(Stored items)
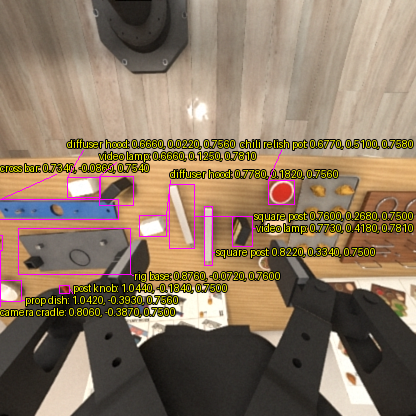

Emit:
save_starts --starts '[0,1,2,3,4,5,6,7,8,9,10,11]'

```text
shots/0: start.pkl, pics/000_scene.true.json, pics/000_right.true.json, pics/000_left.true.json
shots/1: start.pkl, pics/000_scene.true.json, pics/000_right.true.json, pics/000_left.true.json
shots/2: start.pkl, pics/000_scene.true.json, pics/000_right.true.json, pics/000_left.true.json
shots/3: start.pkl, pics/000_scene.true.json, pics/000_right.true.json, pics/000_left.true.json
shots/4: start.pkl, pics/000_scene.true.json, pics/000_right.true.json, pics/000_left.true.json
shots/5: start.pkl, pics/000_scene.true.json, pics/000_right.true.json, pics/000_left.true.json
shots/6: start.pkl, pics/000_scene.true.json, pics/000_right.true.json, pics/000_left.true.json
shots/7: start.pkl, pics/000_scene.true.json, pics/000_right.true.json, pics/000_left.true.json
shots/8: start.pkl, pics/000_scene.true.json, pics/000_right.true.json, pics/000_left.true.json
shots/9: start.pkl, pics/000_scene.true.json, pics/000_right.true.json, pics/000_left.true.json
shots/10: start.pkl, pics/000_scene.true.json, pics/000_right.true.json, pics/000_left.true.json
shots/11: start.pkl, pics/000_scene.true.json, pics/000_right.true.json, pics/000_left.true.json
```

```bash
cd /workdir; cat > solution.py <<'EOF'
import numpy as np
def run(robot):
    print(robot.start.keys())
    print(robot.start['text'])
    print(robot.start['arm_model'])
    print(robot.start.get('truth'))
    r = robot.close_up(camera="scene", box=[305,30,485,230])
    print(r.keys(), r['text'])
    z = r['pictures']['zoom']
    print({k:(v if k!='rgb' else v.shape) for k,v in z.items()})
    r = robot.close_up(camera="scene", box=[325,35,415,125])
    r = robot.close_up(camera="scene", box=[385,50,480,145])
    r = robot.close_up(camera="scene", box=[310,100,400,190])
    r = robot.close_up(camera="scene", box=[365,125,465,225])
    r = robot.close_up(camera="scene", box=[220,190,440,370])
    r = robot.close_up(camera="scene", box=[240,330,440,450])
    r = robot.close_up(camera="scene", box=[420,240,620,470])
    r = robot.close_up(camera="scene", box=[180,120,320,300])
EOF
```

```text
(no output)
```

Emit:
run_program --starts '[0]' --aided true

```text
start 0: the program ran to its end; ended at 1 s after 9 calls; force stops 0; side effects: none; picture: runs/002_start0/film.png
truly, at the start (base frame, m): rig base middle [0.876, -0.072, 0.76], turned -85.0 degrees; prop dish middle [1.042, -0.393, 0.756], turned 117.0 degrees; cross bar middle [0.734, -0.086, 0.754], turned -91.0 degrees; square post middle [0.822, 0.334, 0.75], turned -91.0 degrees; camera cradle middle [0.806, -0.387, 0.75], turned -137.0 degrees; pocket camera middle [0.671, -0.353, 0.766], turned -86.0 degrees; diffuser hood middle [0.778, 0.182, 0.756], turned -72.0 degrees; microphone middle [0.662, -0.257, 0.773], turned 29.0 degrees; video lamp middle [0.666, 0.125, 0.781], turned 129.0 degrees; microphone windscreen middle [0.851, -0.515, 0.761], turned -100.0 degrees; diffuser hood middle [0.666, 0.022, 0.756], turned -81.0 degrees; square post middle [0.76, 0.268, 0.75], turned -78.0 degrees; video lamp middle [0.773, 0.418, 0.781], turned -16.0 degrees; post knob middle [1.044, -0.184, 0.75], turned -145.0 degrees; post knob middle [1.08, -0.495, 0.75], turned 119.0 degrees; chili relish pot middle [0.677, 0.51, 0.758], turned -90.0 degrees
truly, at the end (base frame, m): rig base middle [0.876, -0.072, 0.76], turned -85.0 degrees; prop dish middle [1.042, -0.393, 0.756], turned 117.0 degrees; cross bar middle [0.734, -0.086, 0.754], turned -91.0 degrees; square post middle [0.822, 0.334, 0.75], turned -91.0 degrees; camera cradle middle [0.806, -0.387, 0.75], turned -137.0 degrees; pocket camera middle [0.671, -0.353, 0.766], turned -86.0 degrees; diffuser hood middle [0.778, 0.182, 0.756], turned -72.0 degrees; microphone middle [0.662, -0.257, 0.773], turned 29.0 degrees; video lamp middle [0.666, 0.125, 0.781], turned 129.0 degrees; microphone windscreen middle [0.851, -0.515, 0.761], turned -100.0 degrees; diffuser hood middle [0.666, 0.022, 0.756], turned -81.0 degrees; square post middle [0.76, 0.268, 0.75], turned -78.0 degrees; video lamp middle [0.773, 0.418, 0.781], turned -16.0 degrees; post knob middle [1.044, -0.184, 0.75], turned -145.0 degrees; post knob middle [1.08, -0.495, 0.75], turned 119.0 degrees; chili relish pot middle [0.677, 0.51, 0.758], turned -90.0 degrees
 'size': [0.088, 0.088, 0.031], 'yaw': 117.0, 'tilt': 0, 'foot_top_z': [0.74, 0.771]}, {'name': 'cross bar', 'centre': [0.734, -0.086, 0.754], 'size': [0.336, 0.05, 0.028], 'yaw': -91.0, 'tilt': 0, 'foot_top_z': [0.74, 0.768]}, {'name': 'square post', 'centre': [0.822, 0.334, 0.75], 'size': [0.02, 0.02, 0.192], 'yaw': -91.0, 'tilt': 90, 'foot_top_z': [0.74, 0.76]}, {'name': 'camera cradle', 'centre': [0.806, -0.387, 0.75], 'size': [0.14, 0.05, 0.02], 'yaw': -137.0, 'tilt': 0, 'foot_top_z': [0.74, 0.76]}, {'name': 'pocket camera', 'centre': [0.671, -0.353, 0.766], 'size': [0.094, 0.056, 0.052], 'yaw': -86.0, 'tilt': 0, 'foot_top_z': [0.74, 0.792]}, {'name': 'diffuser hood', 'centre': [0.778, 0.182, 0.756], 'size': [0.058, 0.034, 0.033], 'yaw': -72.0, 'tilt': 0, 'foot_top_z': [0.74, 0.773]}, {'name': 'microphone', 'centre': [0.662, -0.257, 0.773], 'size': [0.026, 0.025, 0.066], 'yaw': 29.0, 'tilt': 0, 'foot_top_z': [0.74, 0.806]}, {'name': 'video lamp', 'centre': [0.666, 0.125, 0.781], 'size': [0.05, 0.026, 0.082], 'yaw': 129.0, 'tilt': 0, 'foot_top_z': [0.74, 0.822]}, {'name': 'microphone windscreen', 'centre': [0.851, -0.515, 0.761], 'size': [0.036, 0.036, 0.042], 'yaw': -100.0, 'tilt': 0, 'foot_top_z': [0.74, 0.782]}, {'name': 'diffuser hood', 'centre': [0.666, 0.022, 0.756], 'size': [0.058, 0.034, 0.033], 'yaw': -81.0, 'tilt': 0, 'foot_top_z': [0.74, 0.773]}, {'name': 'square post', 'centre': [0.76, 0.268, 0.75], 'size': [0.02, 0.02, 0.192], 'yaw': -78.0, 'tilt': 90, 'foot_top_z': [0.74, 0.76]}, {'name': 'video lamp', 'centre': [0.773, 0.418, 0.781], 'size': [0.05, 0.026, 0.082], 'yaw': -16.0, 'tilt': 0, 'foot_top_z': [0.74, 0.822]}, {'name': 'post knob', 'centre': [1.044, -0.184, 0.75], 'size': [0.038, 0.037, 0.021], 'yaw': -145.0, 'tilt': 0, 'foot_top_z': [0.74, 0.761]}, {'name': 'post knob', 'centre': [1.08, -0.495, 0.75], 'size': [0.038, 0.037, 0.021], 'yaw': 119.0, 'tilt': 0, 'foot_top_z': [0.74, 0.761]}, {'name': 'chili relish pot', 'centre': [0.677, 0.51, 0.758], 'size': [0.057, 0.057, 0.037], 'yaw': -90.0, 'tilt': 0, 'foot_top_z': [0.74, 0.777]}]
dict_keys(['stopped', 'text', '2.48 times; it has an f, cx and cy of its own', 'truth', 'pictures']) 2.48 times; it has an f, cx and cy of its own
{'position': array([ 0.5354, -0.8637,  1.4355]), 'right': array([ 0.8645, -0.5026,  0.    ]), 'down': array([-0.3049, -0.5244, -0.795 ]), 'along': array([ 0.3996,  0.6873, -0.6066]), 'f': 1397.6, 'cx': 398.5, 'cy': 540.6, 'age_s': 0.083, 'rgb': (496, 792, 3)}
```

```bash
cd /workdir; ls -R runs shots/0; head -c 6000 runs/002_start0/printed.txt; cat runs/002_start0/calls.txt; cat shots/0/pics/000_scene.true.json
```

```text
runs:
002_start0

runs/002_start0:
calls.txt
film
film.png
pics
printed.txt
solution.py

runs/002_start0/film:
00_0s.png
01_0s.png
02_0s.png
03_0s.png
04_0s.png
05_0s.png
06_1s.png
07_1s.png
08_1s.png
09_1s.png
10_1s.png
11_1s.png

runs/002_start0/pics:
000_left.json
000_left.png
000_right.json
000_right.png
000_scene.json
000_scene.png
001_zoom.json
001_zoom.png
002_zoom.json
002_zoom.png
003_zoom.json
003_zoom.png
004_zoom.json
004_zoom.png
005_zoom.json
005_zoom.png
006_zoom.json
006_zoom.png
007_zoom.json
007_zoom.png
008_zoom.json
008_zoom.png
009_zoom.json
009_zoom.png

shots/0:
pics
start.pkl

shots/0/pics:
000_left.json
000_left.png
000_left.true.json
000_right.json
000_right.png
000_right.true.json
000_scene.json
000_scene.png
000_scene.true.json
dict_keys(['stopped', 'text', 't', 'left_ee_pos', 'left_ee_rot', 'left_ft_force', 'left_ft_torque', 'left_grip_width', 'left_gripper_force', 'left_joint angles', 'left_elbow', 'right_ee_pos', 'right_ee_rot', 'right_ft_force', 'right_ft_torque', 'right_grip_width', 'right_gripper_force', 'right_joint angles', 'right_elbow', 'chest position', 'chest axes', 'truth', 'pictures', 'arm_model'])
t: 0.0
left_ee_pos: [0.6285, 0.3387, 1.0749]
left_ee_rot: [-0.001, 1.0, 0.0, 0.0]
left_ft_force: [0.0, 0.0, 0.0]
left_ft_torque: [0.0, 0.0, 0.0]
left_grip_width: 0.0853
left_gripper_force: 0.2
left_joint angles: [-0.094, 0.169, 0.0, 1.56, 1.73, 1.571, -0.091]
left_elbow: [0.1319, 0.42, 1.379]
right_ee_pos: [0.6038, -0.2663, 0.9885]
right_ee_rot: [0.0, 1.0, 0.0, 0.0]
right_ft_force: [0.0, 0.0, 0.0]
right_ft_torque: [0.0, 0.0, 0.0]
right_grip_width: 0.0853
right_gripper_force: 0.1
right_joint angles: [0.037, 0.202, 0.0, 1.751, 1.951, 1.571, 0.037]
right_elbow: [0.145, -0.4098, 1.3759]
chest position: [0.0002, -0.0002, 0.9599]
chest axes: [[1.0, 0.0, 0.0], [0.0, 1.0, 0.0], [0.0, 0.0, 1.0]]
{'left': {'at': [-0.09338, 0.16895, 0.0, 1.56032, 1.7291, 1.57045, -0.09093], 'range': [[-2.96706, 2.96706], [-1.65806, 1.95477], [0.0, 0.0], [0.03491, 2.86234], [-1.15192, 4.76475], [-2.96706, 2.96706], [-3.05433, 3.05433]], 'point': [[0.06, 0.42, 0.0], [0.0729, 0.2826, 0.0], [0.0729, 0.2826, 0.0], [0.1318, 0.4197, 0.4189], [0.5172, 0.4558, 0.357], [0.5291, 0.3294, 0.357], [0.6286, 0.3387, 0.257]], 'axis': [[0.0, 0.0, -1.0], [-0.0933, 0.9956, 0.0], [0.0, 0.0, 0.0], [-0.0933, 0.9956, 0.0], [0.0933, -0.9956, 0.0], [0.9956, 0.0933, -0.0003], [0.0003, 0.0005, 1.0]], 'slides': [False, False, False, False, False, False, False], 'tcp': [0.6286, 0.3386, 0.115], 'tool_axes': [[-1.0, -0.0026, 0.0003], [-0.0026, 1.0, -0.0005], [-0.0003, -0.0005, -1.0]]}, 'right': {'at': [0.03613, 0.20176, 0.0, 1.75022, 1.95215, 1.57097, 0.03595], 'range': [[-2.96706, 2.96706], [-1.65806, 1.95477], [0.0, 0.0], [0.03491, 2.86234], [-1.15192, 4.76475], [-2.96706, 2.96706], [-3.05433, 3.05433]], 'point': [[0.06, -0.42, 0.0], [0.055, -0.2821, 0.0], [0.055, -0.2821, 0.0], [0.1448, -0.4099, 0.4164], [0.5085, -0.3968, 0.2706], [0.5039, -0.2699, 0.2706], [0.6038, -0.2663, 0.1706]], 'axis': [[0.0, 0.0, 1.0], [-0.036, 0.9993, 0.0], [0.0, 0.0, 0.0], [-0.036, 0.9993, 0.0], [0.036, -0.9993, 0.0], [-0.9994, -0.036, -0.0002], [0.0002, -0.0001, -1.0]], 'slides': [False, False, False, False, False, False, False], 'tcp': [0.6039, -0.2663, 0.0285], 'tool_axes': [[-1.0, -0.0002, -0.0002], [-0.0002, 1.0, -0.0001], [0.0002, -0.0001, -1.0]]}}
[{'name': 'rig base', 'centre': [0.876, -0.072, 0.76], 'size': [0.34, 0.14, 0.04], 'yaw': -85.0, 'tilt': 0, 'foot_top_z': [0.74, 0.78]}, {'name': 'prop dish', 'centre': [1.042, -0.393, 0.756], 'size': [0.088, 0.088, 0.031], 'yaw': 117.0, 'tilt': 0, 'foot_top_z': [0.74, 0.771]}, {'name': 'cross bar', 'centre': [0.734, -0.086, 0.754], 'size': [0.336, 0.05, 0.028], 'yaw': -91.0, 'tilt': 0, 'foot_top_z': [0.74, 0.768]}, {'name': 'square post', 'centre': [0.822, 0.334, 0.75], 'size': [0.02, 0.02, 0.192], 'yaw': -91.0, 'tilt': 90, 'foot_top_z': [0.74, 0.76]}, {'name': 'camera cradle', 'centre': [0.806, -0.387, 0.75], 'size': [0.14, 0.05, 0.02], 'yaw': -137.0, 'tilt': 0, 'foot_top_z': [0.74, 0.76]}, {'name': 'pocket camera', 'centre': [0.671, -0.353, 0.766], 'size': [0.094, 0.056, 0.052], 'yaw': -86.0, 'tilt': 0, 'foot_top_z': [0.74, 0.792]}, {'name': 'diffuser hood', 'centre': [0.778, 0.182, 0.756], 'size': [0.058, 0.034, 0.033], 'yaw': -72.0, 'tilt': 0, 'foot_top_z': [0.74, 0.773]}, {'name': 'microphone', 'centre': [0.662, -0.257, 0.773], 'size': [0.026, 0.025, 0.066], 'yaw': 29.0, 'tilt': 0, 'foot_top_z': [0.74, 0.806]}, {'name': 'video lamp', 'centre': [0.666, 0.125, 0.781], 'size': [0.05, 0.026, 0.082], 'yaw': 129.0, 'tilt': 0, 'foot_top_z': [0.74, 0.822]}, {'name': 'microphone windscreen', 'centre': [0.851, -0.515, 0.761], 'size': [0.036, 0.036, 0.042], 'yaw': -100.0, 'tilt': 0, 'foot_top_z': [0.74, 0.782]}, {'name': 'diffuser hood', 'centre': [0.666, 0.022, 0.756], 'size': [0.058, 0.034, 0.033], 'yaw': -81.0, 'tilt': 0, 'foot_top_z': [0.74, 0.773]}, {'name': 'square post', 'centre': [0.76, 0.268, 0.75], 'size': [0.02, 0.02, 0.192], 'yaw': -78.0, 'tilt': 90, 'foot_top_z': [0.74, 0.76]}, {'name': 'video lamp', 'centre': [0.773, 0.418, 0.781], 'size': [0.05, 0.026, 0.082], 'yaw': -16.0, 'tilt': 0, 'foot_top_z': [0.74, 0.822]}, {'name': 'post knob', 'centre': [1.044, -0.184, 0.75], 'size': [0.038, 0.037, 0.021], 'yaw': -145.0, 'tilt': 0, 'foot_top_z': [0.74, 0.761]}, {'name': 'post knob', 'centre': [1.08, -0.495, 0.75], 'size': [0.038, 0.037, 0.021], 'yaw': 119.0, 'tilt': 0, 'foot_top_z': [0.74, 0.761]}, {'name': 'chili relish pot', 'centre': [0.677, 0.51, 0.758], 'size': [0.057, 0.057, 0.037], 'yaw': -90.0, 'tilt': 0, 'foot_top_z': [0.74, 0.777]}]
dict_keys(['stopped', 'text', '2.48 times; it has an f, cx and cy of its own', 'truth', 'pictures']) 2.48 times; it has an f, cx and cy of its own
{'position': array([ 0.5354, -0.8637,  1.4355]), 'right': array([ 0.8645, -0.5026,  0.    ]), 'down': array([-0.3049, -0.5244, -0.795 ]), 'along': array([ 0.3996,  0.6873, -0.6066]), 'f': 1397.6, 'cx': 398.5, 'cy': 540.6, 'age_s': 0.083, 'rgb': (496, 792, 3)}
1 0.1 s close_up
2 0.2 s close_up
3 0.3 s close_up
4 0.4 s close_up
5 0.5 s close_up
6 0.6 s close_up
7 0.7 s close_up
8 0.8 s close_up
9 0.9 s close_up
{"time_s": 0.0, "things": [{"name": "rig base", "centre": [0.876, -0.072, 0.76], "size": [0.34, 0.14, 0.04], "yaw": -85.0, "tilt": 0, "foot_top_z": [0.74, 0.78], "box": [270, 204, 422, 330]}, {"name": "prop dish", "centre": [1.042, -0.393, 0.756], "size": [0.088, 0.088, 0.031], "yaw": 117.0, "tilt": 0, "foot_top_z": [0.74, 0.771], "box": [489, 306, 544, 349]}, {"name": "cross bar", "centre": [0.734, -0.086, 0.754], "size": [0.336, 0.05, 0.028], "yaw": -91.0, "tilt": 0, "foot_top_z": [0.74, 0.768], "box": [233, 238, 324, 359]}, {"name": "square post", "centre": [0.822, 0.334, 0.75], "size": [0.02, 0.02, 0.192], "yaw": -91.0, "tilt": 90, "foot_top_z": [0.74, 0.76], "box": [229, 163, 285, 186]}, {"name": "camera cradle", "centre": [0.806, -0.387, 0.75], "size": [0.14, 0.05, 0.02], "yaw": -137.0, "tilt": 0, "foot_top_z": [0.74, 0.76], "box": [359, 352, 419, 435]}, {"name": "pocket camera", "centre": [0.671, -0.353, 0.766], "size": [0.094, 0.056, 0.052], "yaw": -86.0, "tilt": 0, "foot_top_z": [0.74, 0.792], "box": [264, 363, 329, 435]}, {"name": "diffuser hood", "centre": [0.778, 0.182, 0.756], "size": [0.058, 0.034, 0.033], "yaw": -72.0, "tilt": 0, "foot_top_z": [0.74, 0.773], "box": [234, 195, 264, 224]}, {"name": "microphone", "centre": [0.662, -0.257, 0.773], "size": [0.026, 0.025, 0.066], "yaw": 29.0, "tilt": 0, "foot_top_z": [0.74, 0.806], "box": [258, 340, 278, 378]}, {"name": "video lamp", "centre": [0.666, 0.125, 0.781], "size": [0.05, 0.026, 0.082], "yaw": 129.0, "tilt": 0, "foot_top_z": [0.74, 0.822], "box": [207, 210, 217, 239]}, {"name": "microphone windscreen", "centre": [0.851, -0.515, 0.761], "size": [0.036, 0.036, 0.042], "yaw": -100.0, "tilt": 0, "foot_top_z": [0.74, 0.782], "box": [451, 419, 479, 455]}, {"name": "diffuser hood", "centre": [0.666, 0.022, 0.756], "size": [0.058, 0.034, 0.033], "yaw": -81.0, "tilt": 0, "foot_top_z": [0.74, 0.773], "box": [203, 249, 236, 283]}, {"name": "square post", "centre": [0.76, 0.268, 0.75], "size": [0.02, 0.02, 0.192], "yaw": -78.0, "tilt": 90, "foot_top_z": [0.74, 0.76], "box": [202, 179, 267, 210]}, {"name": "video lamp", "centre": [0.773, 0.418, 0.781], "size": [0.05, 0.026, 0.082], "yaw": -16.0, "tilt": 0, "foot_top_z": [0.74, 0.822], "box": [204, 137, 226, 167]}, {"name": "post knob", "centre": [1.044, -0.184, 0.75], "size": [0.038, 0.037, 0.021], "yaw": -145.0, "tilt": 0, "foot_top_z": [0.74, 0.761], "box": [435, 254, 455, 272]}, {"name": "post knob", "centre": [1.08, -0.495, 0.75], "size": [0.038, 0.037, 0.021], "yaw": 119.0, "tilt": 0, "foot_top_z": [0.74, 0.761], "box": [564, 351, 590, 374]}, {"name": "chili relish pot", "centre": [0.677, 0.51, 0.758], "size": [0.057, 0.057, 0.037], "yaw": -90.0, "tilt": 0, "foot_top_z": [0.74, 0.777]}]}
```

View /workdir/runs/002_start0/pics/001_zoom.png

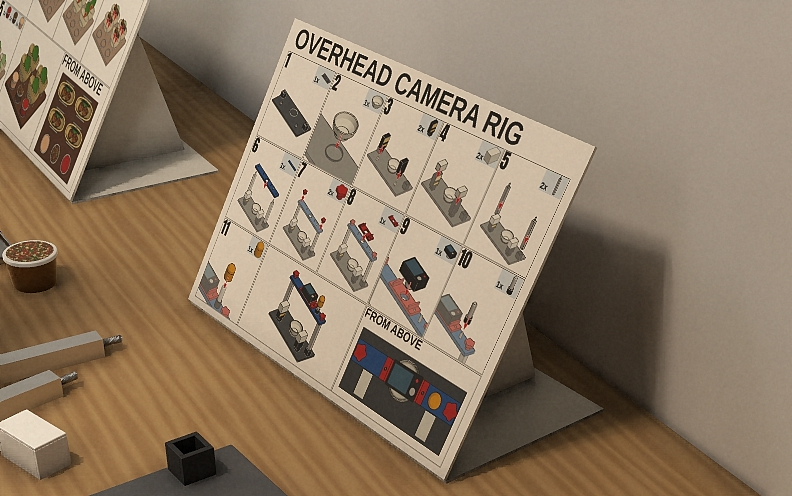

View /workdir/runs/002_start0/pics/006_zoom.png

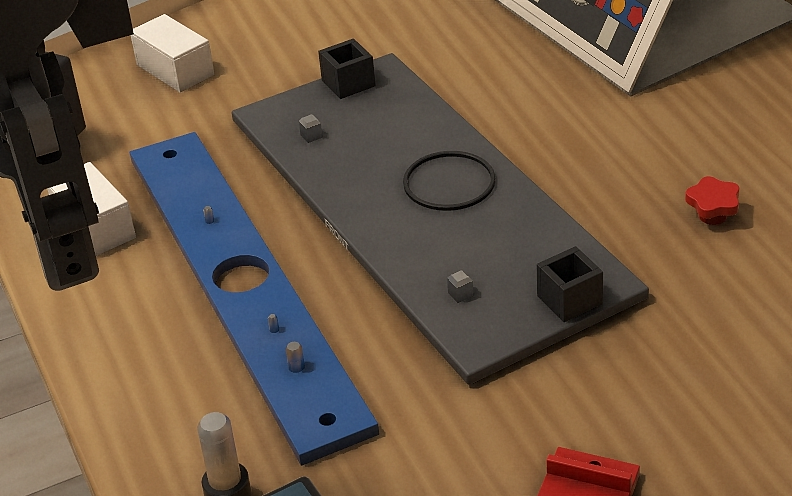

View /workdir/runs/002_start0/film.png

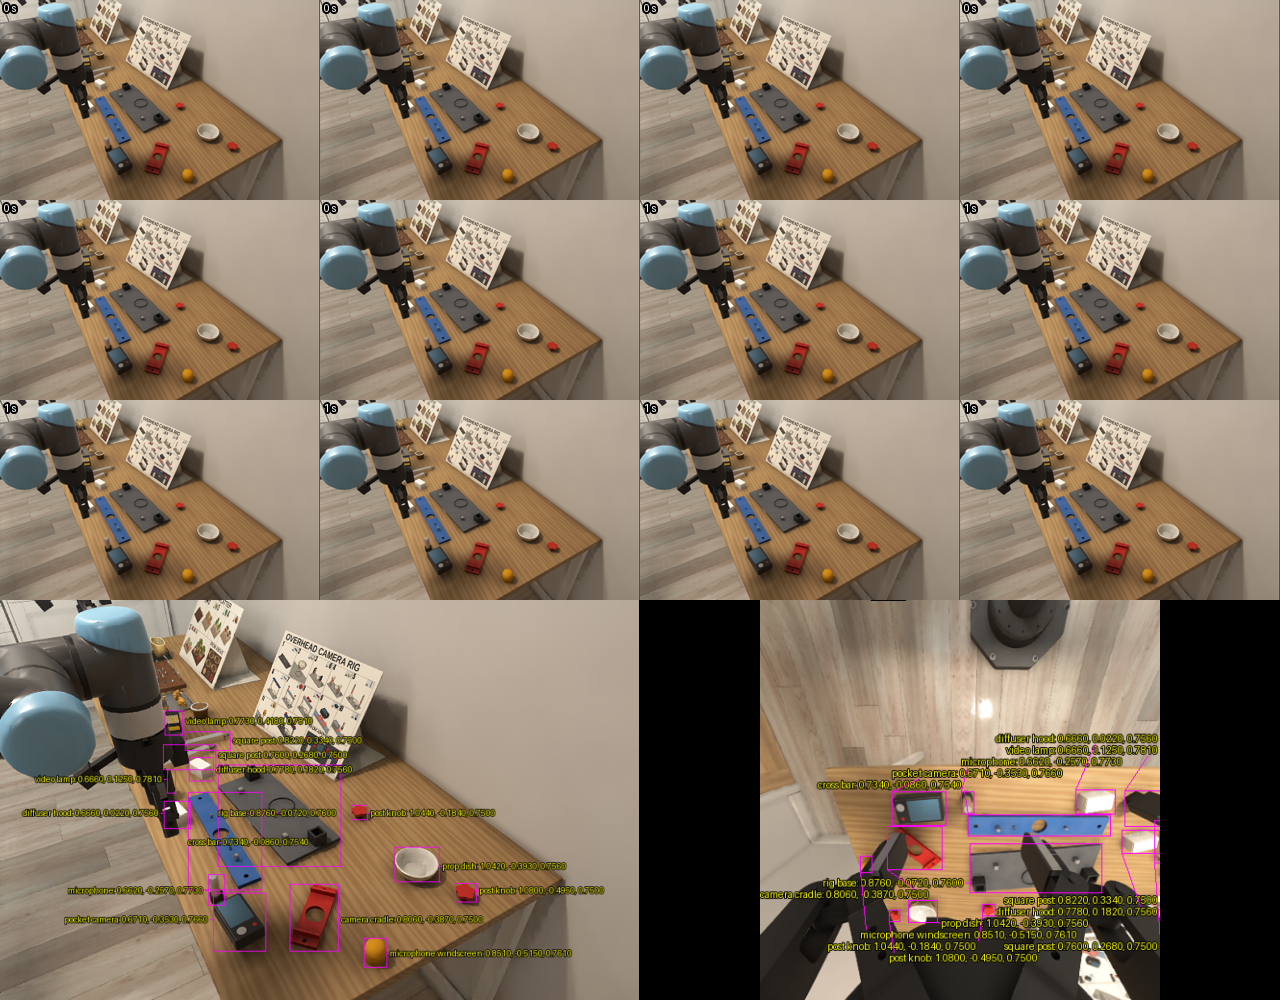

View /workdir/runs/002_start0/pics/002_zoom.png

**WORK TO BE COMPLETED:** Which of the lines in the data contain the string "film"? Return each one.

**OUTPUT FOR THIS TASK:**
start 0: the program ran to its end; ended at 1 s after 9 calls; force stops 0; side effects: none; picture: runs/002_start0/film.png
film
film.png
runs/002_start0/film:
View /workdir/runs/002_start0/film.png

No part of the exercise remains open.